What this meant for us:
John is in NC.
Brynlee and I are in CO.
John is home, but not home with us...so really, it doesn't count.
Total days away from us, except his two week mid tour leave in May, totals 377 days as of October 6th, when he arrived in NC.
We're depending on his leave/time off for him to come to CO to help us move back to NC to be a family again.

So, what to do?
THAT was the question that I sat here trying to figure out.
Do I try to move Brynlee and I myself?
Do we just forget about his leave and just go to him?
Do I hire someone to do this for me?

It really amazes me that when you find yourself in the most twisted/helpless of situations that God can really show through and show who is really in control.
Within two days of John being "back at work," the furloughed personnel that conduct these exams were sent back to work (without pay) and John was able to make his exam appointments to finally get his leave granted to him (like he hadn't earned it yet or something?).
We officially bought a plane ticket yesterday for him to finally come to Colorado on October 21st.
Although that still feels like a world away from now, I think after all this, we can get through one more week!

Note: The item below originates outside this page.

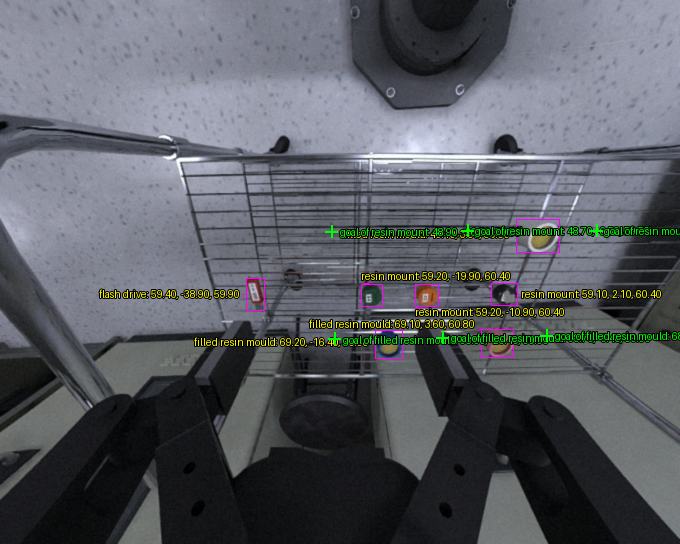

John with Patterson and his family.
They had a "Welcome Home"
dinner for him, so blessed!
John also surprised me with instead of taking the "usual" two weeks of post deployment leave, he's going to take the maximum of 30 days off so we can not only move, but truly live together as a family for a while before we establish our new family life/routine.
Maybe even go on a family vacation...who knows. ;)

We're so blessed to have such a supportive group of family and friends here in CO, that one more week with out daddy, although not ideal, is totally doable.
We're also blessed with our friends, we call family, back in NC that are such a huge support system especially while John is there readjusting.
One thing I have learned while being married to the military is that the relationships you invest in while living this lifestyle, they really can be invaluable and forever.
I could go on forever about the benefits and blessings I've been given by having some of the most patient, selfless, understanding, and flexible friends and families there that have made our time at Bragg bearable and makes me excited to go back, even if it means leaving our "real" family.